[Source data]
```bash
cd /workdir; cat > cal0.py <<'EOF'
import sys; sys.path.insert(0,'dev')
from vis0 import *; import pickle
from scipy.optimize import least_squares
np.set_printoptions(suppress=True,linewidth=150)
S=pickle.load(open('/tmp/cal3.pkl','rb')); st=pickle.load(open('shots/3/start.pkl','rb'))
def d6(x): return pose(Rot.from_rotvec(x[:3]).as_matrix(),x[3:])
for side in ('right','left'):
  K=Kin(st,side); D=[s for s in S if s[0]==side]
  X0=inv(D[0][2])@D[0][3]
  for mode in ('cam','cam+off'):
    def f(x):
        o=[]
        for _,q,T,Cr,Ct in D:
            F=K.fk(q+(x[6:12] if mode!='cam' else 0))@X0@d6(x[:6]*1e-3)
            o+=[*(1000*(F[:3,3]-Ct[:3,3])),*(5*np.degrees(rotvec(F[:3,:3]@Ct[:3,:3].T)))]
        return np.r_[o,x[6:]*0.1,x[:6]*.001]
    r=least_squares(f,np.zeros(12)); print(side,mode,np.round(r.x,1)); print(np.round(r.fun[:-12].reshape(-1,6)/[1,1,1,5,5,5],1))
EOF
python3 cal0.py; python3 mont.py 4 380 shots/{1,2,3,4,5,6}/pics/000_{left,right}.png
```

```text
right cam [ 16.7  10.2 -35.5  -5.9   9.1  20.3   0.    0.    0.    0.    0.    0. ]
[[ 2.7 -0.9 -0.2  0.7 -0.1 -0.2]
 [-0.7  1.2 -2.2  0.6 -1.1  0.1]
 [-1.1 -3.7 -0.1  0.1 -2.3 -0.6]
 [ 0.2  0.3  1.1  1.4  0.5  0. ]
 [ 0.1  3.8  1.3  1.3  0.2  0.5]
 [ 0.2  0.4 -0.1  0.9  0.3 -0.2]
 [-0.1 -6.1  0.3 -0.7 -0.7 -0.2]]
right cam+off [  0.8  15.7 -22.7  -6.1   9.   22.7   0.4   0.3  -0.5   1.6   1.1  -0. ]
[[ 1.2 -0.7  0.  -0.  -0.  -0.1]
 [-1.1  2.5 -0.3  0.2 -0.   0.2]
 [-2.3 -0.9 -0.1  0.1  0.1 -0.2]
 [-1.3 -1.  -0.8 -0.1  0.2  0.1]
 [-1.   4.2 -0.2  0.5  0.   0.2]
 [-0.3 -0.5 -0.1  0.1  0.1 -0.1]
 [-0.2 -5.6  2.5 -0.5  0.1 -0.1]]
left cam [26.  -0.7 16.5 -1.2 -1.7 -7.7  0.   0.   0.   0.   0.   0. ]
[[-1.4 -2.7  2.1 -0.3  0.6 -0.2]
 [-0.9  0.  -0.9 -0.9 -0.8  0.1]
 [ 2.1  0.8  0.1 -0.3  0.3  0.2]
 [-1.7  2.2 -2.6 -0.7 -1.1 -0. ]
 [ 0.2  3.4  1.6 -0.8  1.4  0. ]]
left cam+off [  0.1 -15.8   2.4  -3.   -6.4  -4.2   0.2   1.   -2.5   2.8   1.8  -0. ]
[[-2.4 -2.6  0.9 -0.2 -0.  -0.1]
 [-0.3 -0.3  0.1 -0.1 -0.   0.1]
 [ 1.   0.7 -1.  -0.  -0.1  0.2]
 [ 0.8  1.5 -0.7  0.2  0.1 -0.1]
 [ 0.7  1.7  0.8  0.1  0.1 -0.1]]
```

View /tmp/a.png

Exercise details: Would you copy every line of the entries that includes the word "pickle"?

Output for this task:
from vis0 import *; import pickle
S=pickle.load(open('/tmp/cal3.pkl','rb')); st=pickle.load(open('shots/3/start.pkl','rb'))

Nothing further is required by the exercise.